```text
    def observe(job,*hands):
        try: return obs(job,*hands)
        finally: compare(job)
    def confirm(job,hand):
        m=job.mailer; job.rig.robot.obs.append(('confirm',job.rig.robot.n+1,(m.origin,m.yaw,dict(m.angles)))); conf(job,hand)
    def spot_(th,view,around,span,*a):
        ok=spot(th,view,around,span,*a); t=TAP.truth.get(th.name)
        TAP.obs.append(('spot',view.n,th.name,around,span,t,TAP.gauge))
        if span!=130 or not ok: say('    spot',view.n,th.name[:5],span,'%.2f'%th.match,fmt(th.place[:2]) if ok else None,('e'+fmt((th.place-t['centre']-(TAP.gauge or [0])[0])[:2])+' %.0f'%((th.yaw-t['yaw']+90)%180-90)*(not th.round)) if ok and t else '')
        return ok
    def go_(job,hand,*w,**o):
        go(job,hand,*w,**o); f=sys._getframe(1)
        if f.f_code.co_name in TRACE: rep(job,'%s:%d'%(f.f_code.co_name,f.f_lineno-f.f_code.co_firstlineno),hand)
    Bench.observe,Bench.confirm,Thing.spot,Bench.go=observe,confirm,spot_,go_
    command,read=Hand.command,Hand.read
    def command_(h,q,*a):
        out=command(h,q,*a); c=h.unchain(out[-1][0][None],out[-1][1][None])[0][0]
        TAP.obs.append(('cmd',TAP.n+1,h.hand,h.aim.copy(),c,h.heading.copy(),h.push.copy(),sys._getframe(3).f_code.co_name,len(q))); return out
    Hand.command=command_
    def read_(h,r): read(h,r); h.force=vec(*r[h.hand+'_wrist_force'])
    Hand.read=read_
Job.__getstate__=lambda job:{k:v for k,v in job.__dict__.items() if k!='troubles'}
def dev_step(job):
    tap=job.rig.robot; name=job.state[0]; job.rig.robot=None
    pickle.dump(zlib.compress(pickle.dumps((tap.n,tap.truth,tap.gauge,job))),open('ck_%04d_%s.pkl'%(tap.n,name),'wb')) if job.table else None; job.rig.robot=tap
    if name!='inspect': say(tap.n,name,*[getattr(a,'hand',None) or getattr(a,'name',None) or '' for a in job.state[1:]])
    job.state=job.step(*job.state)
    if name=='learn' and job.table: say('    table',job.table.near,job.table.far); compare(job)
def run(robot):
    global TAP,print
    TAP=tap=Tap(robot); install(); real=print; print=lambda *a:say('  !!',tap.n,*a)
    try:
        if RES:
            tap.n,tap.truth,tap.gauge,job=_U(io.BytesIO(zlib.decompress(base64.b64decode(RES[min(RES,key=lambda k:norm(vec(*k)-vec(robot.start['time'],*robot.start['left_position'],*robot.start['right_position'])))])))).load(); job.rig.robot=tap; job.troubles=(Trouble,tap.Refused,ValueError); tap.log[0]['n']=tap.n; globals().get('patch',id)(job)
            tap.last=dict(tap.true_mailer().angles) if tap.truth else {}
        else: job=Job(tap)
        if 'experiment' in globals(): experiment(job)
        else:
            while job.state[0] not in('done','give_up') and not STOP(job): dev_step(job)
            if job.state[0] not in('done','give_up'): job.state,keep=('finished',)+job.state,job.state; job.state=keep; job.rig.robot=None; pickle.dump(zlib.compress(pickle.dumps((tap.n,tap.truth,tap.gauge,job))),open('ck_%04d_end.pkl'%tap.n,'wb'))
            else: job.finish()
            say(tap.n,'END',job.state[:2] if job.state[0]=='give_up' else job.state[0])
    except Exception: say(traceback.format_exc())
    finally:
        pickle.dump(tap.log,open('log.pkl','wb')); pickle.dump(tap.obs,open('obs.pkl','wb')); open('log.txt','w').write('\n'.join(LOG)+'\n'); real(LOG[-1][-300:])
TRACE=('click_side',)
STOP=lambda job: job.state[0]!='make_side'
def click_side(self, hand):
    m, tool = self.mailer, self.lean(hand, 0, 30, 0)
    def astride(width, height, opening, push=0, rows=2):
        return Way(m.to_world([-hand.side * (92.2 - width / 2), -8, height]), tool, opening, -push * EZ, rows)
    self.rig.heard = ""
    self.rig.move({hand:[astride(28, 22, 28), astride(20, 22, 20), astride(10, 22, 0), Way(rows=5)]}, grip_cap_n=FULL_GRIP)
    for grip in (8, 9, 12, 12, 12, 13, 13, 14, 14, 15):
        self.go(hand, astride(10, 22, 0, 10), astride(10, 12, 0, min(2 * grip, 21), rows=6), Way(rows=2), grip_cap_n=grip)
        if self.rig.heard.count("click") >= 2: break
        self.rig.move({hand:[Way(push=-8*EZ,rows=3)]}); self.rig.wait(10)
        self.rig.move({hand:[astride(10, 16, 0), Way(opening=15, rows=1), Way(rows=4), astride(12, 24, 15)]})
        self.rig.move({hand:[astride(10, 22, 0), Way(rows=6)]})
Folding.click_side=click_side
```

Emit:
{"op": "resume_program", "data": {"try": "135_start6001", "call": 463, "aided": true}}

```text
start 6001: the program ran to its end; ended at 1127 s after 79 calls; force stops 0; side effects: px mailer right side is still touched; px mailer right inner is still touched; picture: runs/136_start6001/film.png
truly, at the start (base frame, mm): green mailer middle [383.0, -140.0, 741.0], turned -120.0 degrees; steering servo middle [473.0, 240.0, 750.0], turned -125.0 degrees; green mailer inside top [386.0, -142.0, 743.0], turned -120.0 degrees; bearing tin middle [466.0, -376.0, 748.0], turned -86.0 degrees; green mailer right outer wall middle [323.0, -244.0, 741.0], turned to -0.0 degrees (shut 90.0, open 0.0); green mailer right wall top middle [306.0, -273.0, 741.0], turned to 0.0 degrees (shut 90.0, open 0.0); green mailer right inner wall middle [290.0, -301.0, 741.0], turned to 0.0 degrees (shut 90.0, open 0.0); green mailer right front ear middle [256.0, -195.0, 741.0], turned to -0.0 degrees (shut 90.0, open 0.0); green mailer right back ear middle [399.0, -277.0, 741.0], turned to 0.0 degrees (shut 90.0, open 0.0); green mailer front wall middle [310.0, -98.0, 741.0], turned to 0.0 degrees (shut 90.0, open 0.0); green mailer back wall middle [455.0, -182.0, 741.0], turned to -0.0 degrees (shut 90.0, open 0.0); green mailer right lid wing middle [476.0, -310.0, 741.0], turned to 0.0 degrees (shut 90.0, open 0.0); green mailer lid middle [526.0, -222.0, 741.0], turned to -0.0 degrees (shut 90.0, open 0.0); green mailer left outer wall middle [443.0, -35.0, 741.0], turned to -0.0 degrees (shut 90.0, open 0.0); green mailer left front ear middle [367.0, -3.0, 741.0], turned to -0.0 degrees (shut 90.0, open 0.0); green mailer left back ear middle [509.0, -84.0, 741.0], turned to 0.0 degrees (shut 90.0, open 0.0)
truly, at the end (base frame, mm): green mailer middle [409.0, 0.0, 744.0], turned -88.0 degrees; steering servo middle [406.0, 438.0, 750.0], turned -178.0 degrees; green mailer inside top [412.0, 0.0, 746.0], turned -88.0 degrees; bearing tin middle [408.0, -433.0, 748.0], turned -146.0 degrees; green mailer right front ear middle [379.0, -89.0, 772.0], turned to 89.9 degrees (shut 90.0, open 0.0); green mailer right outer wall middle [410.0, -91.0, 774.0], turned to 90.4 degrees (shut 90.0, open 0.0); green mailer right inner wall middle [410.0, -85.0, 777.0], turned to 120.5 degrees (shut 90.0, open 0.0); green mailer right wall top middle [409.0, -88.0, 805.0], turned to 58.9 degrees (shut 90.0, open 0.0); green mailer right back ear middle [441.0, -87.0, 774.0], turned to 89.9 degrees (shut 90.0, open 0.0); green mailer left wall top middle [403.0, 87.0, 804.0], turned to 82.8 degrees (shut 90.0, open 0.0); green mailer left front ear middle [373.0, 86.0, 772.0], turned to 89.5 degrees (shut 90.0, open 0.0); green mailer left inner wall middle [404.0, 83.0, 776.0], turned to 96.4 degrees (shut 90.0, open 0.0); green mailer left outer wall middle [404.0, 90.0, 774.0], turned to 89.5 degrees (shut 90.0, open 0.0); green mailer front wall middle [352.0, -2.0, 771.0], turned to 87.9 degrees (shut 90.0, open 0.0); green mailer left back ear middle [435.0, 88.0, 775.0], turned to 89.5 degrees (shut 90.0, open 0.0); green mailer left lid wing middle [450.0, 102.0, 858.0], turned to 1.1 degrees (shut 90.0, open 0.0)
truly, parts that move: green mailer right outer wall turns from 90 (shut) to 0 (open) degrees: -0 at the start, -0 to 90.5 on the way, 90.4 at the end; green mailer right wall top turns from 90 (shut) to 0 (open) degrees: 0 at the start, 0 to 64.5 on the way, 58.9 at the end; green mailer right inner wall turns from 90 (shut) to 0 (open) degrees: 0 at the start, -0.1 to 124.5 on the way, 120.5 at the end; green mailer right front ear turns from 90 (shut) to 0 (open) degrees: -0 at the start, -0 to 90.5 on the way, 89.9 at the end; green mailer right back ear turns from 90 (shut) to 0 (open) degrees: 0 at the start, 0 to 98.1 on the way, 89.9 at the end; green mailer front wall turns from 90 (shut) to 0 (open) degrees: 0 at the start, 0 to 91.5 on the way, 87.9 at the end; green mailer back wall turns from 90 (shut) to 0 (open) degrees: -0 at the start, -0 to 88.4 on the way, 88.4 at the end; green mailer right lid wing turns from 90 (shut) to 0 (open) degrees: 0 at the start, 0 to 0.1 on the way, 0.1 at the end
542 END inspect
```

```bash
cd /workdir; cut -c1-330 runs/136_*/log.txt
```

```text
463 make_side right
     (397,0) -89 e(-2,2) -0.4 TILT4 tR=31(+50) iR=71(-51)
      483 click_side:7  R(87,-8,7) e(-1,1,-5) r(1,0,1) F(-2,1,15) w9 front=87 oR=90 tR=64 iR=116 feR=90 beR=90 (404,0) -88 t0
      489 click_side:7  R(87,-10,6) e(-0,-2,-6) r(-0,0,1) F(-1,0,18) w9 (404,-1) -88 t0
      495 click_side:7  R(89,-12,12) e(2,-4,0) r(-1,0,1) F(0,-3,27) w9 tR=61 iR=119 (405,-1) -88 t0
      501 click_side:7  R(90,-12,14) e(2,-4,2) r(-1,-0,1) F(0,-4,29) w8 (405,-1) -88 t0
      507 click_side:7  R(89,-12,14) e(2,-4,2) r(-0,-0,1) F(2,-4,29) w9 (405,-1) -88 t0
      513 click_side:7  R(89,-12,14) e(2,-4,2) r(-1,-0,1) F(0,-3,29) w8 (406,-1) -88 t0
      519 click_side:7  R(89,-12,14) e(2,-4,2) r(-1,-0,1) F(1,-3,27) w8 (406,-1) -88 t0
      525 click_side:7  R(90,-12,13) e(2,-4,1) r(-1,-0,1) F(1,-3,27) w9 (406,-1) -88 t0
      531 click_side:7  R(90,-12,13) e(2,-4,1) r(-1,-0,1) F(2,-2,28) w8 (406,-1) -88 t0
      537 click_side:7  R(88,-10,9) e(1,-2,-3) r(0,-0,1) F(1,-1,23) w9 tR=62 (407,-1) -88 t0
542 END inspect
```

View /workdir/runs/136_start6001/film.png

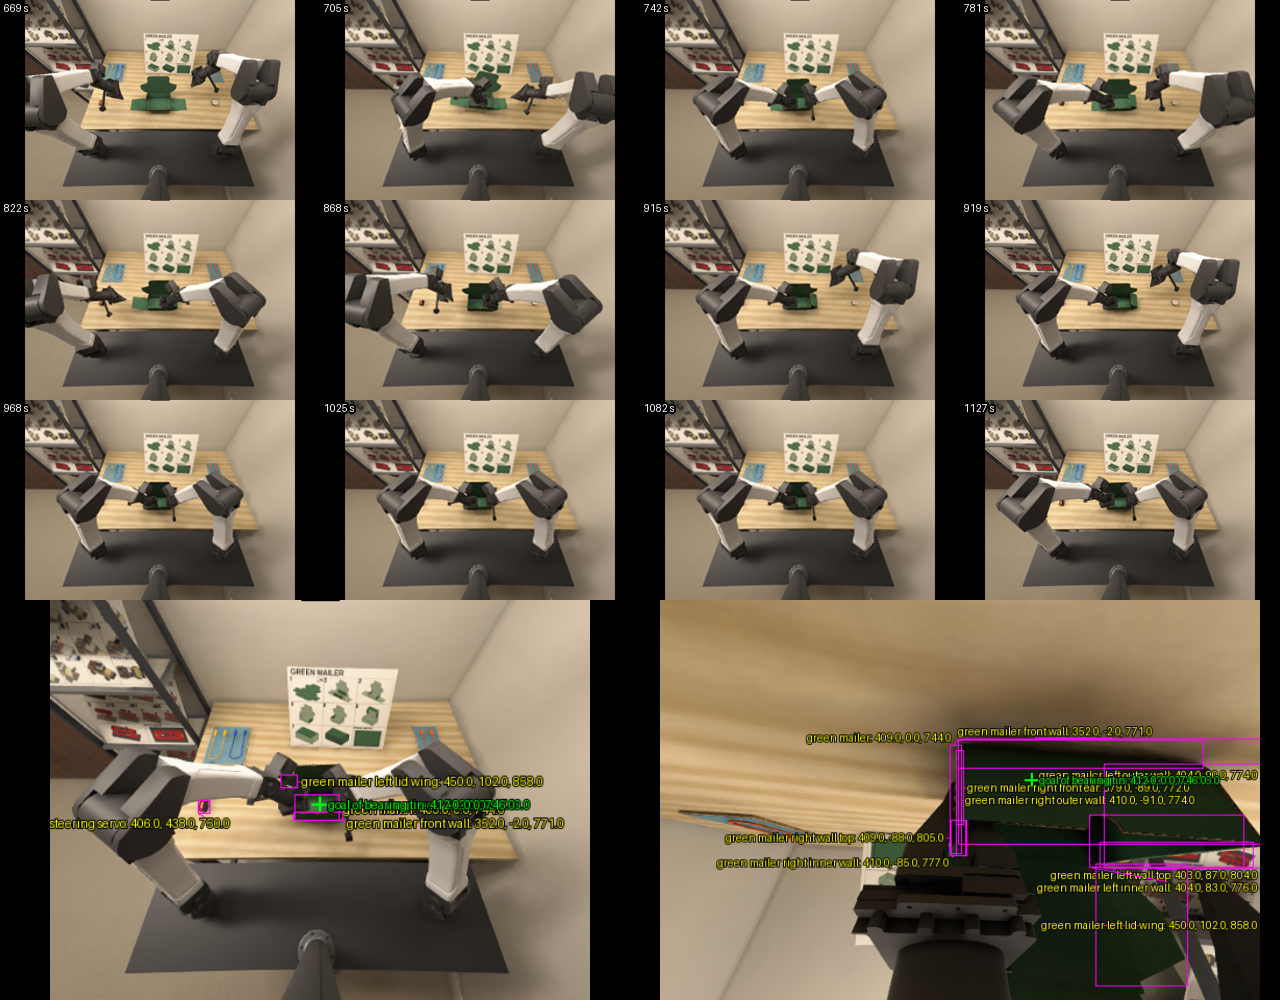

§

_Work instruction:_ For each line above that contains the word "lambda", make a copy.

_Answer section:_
Job.__getstate__=lambda job:{k:v for k,v in job.__dict__.items() if k!='troubles'}
    TAP=tap=Tap(robot); install(); real=print; print=lambda *a:say('  !!',tap.n,*a)
            tap.n,tap.truth,tap.gauge,job=_U(io.BytesIO(zlib.decompress(base64.b64decode(RES[min(RES,key=lambda k:norm(vec(*k)-vec(robot.start['time'],*robot.start['left_position'],*robot.start['right_position'])))])))).load(); job.rig.robot=tap; job.troubles=(Trouble,tap.Refused,ValueError); tap.log[0]['n']=tap.n; globals().get('patch',id)(job)
STOP=lambda job: job.state[0]!='make_side'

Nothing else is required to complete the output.